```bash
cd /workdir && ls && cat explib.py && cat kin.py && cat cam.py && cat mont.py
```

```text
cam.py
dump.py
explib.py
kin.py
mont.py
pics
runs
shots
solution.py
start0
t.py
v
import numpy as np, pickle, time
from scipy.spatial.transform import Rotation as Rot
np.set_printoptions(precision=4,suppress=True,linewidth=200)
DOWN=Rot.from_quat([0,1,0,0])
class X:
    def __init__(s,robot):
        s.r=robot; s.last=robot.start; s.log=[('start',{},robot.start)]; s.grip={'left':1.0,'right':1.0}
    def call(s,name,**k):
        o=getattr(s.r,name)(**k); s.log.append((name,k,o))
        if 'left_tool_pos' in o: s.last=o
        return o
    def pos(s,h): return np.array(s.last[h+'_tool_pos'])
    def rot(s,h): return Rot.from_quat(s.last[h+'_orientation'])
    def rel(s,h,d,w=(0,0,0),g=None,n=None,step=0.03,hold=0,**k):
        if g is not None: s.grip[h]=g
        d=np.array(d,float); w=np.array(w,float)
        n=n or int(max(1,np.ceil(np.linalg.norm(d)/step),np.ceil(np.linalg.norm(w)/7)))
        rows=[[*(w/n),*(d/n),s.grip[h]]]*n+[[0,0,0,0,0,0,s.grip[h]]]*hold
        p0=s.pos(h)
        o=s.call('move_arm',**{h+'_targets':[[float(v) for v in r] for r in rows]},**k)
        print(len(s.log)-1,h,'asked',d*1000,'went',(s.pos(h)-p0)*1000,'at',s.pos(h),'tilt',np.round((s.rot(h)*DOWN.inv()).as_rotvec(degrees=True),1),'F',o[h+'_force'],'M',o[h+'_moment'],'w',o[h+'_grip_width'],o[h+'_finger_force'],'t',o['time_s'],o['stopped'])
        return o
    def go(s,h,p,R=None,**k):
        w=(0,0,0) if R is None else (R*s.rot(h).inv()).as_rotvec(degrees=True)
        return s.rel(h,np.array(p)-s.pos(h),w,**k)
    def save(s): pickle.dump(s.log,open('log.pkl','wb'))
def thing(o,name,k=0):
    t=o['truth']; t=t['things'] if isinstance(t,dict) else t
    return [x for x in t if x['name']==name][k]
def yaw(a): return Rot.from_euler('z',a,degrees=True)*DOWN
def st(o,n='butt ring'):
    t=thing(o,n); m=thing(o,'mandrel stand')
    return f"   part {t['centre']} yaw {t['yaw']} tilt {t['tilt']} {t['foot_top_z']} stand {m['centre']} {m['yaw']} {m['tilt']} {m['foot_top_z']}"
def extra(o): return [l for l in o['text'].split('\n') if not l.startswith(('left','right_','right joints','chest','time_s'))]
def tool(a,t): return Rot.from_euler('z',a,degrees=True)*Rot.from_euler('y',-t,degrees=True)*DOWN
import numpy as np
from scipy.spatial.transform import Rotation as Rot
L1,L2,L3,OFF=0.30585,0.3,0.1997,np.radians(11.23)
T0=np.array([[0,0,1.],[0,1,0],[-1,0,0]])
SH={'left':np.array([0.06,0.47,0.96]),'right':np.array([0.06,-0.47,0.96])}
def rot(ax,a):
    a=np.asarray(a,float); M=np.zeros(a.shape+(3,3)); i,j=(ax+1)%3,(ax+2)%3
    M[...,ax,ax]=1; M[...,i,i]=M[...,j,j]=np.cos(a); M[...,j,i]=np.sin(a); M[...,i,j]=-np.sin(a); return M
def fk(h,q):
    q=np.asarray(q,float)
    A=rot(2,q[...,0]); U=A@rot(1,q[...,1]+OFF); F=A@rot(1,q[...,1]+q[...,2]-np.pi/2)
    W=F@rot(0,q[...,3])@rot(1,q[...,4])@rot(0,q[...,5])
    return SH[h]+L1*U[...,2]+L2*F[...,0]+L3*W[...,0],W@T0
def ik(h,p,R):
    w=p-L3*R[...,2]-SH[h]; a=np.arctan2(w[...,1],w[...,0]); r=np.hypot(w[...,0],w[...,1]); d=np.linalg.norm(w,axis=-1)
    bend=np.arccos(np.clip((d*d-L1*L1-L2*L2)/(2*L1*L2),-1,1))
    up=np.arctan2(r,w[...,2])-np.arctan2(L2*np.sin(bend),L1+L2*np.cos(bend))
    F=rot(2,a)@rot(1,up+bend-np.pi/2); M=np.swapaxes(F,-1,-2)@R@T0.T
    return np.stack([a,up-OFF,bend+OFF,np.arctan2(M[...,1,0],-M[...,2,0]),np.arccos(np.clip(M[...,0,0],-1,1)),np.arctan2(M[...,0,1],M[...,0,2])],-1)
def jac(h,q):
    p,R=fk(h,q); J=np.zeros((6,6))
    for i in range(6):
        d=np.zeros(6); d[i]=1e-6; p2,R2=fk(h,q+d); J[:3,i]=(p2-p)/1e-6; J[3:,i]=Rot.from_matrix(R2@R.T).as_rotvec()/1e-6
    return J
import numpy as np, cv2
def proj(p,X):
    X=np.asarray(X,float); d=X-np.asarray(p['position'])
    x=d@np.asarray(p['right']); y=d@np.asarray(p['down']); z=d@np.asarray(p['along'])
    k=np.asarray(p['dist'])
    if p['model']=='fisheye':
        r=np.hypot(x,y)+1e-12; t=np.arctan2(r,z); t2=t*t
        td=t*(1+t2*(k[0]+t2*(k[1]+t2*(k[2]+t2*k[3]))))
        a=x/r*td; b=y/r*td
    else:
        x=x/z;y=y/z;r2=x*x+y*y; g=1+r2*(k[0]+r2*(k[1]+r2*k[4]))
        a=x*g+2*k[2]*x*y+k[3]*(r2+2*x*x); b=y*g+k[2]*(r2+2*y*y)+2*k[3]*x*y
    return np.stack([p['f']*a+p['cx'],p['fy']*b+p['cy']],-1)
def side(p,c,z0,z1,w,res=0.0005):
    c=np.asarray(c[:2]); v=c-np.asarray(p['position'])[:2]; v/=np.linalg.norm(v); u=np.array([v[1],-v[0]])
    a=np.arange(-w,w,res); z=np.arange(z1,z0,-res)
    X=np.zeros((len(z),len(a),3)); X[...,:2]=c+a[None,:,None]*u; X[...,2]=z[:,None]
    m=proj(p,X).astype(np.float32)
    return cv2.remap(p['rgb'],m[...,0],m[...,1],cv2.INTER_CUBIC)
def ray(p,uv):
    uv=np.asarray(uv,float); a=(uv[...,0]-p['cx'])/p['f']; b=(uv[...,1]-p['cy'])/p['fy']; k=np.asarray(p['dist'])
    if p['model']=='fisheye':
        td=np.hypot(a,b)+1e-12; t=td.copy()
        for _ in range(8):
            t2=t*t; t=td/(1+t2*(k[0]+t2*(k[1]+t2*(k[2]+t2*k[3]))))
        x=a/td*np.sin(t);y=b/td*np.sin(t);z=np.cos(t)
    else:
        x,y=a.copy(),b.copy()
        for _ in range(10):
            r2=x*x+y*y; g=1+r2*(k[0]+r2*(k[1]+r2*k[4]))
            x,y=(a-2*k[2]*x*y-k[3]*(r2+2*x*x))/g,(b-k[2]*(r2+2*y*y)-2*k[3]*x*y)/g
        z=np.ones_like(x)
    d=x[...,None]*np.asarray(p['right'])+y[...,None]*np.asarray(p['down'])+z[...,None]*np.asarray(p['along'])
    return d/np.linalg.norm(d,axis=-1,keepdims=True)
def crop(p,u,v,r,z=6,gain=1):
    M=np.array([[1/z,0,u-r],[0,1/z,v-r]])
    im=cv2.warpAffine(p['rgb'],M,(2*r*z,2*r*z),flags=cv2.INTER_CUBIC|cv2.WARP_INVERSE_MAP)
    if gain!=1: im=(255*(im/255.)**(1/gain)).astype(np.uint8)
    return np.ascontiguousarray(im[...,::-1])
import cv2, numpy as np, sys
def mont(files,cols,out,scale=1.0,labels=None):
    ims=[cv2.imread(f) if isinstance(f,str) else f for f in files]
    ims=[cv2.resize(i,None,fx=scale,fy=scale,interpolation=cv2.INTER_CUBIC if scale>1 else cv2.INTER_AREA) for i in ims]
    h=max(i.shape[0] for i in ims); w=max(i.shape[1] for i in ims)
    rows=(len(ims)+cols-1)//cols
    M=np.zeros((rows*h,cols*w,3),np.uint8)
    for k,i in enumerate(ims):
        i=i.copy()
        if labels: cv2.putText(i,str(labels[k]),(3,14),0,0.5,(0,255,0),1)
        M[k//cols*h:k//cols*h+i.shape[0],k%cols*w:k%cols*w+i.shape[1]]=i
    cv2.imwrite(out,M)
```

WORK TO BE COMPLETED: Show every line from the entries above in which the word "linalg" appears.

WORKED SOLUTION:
        n=n or int(max(1,np.ceil(np.linalg.norm(d)/step),np.ceil(np.linalg.norm(w)/7)))
    w=p-L3*R[...,2]-SH[h]; a=np.arctan2(w[...,1],w[...,0]); r=np.hypot(w[...,0],w[...,1]); d=np.linalg.norm(w,axis=-1)
    c=np.asarray(c[:2]); v=c-np.asarray(p['position'])[:2]; v/=np.linalg.norm(v); u=np.array([v[1],-v[0]])
    return d/np.linalg.norm(d,axis=-1,keepdims=True)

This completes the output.